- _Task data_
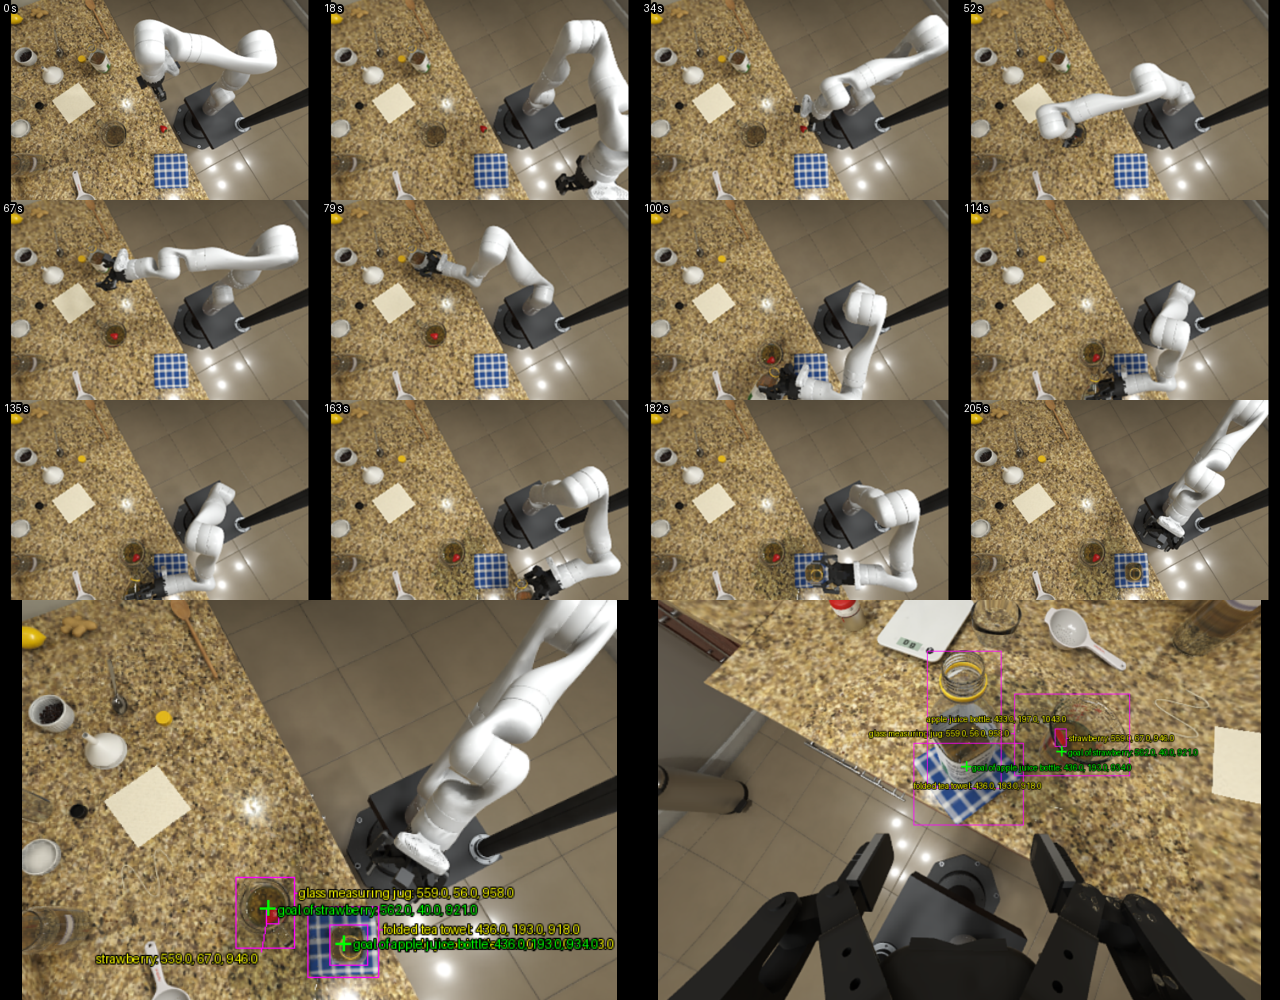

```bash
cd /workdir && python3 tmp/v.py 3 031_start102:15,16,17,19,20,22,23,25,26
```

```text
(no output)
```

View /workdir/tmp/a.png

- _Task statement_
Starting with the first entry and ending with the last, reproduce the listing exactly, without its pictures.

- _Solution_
```bash
cd /workdir && python3 tmp/v.py 3 031_start102:15,16,17,19,20,22,23,25,26
```

```text
(no output)
```

View /workdir/tmp/a.png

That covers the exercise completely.